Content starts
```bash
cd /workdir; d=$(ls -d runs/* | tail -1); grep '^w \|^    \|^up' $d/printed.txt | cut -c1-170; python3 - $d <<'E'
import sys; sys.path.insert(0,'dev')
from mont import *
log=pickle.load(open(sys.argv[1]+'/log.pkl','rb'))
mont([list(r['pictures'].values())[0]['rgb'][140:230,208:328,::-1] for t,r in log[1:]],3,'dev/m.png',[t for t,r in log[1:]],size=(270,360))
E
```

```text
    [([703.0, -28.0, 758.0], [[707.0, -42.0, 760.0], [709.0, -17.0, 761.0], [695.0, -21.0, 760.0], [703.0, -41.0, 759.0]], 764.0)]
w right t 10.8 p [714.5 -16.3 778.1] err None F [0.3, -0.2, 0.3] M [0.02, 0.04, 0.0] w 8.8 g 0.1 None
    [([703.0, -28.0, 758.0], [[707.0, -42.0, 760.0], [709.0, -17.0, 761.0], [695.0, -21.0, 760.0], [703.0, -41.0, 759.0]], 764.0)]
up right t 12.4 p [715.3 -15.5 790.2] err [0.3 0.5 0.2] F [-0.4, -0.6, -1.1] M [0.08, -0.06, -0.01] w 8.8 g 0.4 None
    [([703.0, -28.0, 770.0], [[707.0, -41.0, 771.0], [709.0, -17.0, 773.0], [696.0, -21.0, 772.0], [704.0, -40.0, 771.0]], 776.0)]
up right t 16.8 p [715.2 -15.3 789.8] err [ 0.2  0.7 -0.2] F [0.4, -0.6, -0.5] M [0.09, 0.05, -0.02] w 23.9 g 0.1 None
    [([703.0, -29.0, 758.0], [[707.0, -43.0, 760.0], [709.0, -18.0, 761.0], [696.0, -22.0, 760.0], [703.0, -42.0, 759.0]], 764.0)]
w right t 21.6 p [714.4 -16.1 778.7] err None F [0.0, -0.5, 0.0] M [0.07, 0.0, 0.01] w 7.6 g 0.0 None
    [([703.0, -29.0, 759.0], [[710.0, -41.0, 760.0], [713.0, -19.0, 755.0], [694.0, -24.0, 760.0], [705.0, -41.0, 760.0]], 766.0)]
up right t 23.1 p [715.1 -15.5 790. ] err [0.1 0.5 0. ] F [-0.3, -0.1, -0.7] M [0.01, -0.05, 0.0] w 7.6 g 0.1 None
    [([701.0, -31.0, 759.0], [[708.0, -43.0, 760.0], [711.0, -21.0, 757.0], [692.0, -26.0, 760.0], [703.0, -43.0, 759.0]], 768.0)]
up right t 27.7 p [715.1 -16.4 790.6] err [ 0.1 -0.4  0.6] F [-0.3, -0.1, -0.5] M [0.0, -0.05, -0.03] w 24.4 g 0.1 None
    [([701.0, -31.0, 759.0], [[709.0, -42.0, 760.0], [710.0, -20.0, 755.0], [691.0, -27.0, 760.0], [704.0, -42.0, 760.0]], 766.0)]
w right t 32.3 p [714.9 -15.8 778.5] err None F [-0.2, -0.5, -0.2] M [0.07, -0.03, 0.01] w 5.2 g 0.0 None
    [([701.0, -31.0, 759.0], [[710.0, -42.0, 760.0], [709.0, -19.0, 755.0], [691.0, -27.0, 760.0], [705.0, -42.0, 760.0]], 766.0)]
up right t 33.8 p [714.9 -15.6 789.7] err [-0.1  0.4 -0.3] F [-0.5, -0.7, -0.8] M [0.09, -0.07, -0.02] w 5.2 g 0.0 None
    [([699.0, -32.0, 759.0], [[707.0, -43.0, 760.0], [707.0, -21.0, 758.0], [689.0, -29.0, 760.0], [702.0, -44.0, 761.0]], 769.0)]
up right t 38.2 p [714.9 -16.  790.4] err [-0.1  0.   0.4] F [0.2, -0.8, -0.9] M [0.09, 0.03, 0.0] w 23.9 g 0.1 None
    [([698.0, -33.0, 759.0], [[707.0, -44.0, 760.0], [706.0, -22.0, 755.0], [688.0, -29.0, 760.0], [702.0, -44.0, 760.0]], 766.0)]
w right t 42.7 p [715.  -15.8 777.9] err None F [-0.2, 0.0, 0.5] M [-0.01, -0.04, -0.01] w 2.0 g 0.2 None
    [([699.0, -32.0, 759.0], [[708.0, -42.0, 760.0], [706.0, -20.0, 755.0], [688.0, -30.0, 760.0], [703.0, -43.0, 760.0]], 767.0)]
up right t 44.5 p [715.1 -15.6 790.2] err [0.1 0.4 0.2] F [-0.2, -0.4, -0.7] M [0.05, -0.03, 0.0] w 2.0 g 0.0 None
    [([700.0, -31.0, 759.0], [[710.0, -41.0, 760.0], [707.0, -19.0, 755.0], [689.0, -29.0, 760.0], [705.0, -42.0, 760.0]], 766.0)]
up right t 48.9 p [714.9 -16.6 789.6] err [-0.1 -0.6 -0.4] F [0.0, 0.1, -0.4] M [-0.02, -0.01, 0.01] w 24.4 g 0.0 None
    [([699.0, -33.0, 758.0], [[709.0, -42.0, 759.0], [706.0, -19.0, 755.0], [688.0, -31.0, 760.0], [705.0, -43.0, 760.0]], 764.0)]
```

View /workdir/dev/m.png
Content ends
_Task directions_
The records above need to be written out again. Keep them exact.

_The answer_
```bash
cd /workdir; d=$(ls -d runs/* | tail -1); grep '^w \|^    \|^up' $d/printed.txt | cut -c1-170; python3 - $d <<'E'
import sys; sys.path.insert(0,'dev')
from mont import *
log=pickle.load(open(sys.argv[1]+'/log.pkl','rb'))
mont([list(r['pictures'].values())[0]['rgb'][140:230,208:328,::-1] for t,r in log[1:]],3,'dev/m.png',[t for t,r in log[1:]],size=(270,360))
E
```

```text
    [([703.0, -28.0, 758.0], [[707.0, -42.0, 760.0], [709.0, -17.0, 761.0], [695.0, -21.0, 760.0], [703.0, -41.0, 759.0]], 764.0)]
w right t 10.8 p [714.5 -16.3 778.1] err None F [0.3, -0.2, 0.3] M [0.02, 0.04, 0.0] w 8.8 g 0.1 None
    [([703.0, -28.0, 758.0], [[707.0, -42.0, 760.0], [709.0, -17.0, 761.0], [695.0, -21.0, 760.0], [703.0, -41.0, 759.0]], 764.0)]
up right t 12.4 p [715.3 -15.5 790.2] err [0.3 0.5 0.2] F [-0.4, -0.6, -1.1] M [0.08, -0.06, -0.01] w 8.8 g 0.4 None
    [([703.0, -28.0, 770.0], [[707.0, -41.0, 771.0], [709.0, -17.0, 773.0], [696.0, -21.0, 772.0], [704.0, -40.0, 771.0]], 776.0)]
up right t 16.8 p [715.2 -15.3 789.8] err [ 0.2  0.7 -0.2] F [0.4, -0.6, -0.5] M [0.09, 0.05, -0.02] w 23.9 g 0.1 None
    [([703.0, -29.0, 758.0], [[707.0, -43.0, 760.0], [709.0, -18.0, 761.0], [696.0, -22.0, 760.0], [703.0, -42.0, 759.0]], 764.0)]
w right t 21.6 p [714.4 -16.1 778.7] err None F [0.0, -0.5, 0.0] M [0.07, 0.0, 0.01] w 7.6 g 0.0 None
    [([703.0, -29.0, 759.0], [[710.0, -41.0, 760.0], [713.0, -19.0, 755.0], [694.0, -24.0, 760.0], [705.0, -41.0, 760.0]], 766.0)]
up right t 23.1 p [715.1 -15.5 790. ] err [0.1 0.5 0. ] F [-0.3, -0.1, -0.7] M [0.01, -0.05, 0.0] w 7.6 g 0.1 None
    [([701.0, -31.0, 759.0], [[708.0, -43.0, 760.0], [711.0, -21.0, 757.0], [692.0, -26.0, 760.0], [703.0, -43.0, 759.0]], 768.0)]
up right t 27.7 p [715.1 -16.4 790.6] err [ 0.1 -0.4  0.6] F [-0.3, -0.1, -0.5] M [0.0, -0.05, -0.03] w 24.4 g 0.1 None
    [([701.0, -31.0, 759.0], [[709.0, -42.0, 760.0], [710.0, -20.0, 755.0], [691.0, -27.0, 760.0], [704.0, -42.0, 760.0]], 766.0)]
w right t 32.3 p [714.9 -15.8 778.5] err None F [-0.2, -0.5, -0.2] M [0.07, -0.03, 0.01] w 5.2 g 0.0 None
    [([701.0, -31.0, 759.0], [[710.0, -42.0, 760.0], [709.0, -19.0, 755.0], [691.0, -27.0, 760.0], [705.0, -42.0, 760.0]], 766.0)]
up right t 33.8 p [714.9 -15.6 789.7] err [-0.1  0.4 -0.3] F [-0.5, -0.7, -0.8] M [0.09, -0.07, -0.02] w 5.2 g 0.0 None
    [([699.0, -32.0, 759.0], [[707.0, -43.0, 760.0], [707.0, -21.0, 758.0], [689.0, -29.0, 760.0], [702.0, -44.0, 761.0]], 769.0)]
up right t 38.2 p [714.9 -16.  790.4] err [-0.1  0.   0.4] F [0.2, -0.8, -0.9] M [0.09, 0.03, 0.0] w 23.9 g 0.1 None
    [([698.0, -33.0, 759.0], [[707.0, -44.0, 760.0], [706.0, -22.0, 755.0], [688.0, -29.0, 760.0], [702.0, -44.0, 760.0]], 766.0)]
w right t 42.7 p [715.  -15.8 777.9] err None F [-0.2, 0.0, 0.5] M [-0.01, -0.04, -0.01] w 2.0 g 0.2 None
    [([699.0, -32.0, 759.0], [[708.0, -42.0, 760.0], [706.0, -20.0, 755.0], [688.0, -30.0, 760.0], [703.0, -43.0, 760.0]], 767.0)]
up right t 44.5 p [715.1 -15.6 790.2] err [0.1 0.4 0.2] F [-0.2, -0.4, -0.7] M [0.05, -0.03, 0.0] w 2.0 g 0.0 None
    [([700.0, -31.0, 759.0], [[710.0, -41.0, 760.0], [707.0, -19.0, 755.0], [689.0, -29.0, 760.0], [705.0, -42.0, 760.0]], 766.0)]
up right t 48.9 p [714.9 -16.6 789.6] err [-0.1 -0.6 -0.4] F [0.0, 0.1, -0.4] M [-0.02, -0.01, 0.01] w 24.4 g 0.0 None
    [([699.0, -33.0, 758.0], [[709.0, -42.0, 759.0], [706.0, -19.0, 755.0], [688.0, -31.0, 760.0], [705.0, -43.0, 760.0]], 764.0)]
```

View /workdir/dev/m.png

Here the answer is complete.